Straordinaria serata di pre-apertura della 74a Mostra Internazionale del Cinema di Venezia con la prima proiezione mondiale di Rosita di Ernst Lubitsch nella nuova copia digitale restaurata in 4K dal MoMA di New York con la collaborazione di The Film Foundation.
La proiezione è stata accompagnata dal vivo dalla Mitteleuropa Orchestra diretta da Gillian Anderson, che ha ricostruito la partitura originale di Louis F. Gottschalk a partire dagli spartiti recuperati alla Biblioteca del Congresso di Washington.
Al suo primo lungometraggio girato negli Stati Uniti, Lubitsch si cimenta con l’adattamento del Don César de Bazan di Adolphe d’Ennery e Philippe Dumanoir, cambiandone il titolo e affidando il ruolo della eponima protagonista a Mary Pickford, che lo aveva chiamato in America per dirigere un progetto che il regista tedesco rifiutò: Dorothy Vernon of Haddon Hall.
Anche in Rosita (a lungo creduto perduto) Lubitsch si conferma un maestro della messa in scena.

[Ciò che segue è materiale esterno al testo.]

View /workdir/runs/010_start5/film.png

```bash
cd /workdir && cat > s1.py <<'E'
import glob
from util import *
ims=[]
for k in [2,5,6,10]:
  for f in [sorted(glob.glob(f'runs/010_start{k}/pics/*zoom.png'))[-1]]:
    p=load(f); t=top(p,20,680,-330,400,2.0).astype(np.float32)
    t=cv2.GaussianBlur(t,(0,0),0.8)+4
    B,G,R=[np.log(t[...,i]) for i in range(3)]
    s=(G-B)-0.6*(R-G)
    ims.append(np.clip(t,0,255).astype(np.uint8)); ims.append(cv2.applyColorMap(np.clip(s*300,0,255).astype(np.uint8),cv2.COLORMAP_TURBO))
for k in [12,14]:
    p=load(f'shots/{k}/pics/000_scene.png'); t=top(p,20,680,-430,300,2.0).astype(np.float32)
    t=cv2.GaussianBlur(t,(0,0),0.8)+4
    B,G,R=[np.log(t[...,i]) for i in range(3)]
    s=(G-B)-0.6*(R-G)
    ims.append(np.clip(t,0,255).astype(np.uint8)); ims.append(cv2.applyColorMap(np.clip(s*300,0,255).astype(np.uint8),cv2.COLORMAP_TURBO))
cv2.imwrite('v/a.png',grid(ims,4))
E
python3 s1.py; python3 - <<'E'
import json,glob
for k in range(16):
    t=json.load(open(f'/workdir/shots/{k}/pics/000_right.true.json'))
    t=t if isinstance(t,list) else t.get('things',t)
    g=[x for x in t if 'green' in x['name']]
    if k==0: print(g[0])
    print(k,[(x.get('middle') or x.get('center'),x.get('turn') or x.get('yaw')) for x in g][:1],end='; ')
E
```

Le inquadrature sono perfette in ogni dettaglio, tanto per la composizione interna quanto per il framing, con una profondità di campo sorprendente sia a livello estetico (il portone della prigione, con il guardiano in primo piano, di spalle) sia a livello funzionale (l’impiccagione vista attraverso le sbarre, scena che in Italia fu all’epoca censurata). Anche ogni singolo movimento di camera ha le proprie motivazioni narrative: si pensi alla scoperta, da parte della regina, della trama ordita dal re per uccidere l’amato di Rosita, realizzata attraverso un carrello che duplica il movimento fisico della regina, portandoci a vedere il re attraverso la finestra, in uno spettacolare gioco di quadri-nel-quadro che sfrutta la profondità di campo per raccontare, in un’unica inquadratura e senza ausilio del sonoro, diversi snodi narrativi. La varietà colorimetrica dovuta alle due differenti copie utilizzate per il restauro (quella in nitrato proveniente dal russo Gosfilmofond e quella in acetato rinvenuta al Mary Pickford Institute for Film Education) non impedisce di godere appieno della bellezza compositiva dei quadri, alcuni dei quali sono colorati o per imbibizione o per coloritura (quale magico stupore ci regalano le scene con le fiaccole e le girandole del carnevale!).
Rosita può essere dunque considerato un’opera d’arte anche solo per la regia di Lubitsch, ma l’esecuzione dal vivo della ritrovata partitura originale dona un notevole valore aggiunto al film. La musica contribuisce a immergere lo spettatore nel mondo della vicenda narrata, con i suoi ammiccamenti alla tradizione spagnola (castañuelas e altre percussioni in primis, con rimandi alla Carmen di Bizet), pur tenendo in sottofondo una sonorità centro-europea presente soprattutto nelle melodie delle parti violinistiche.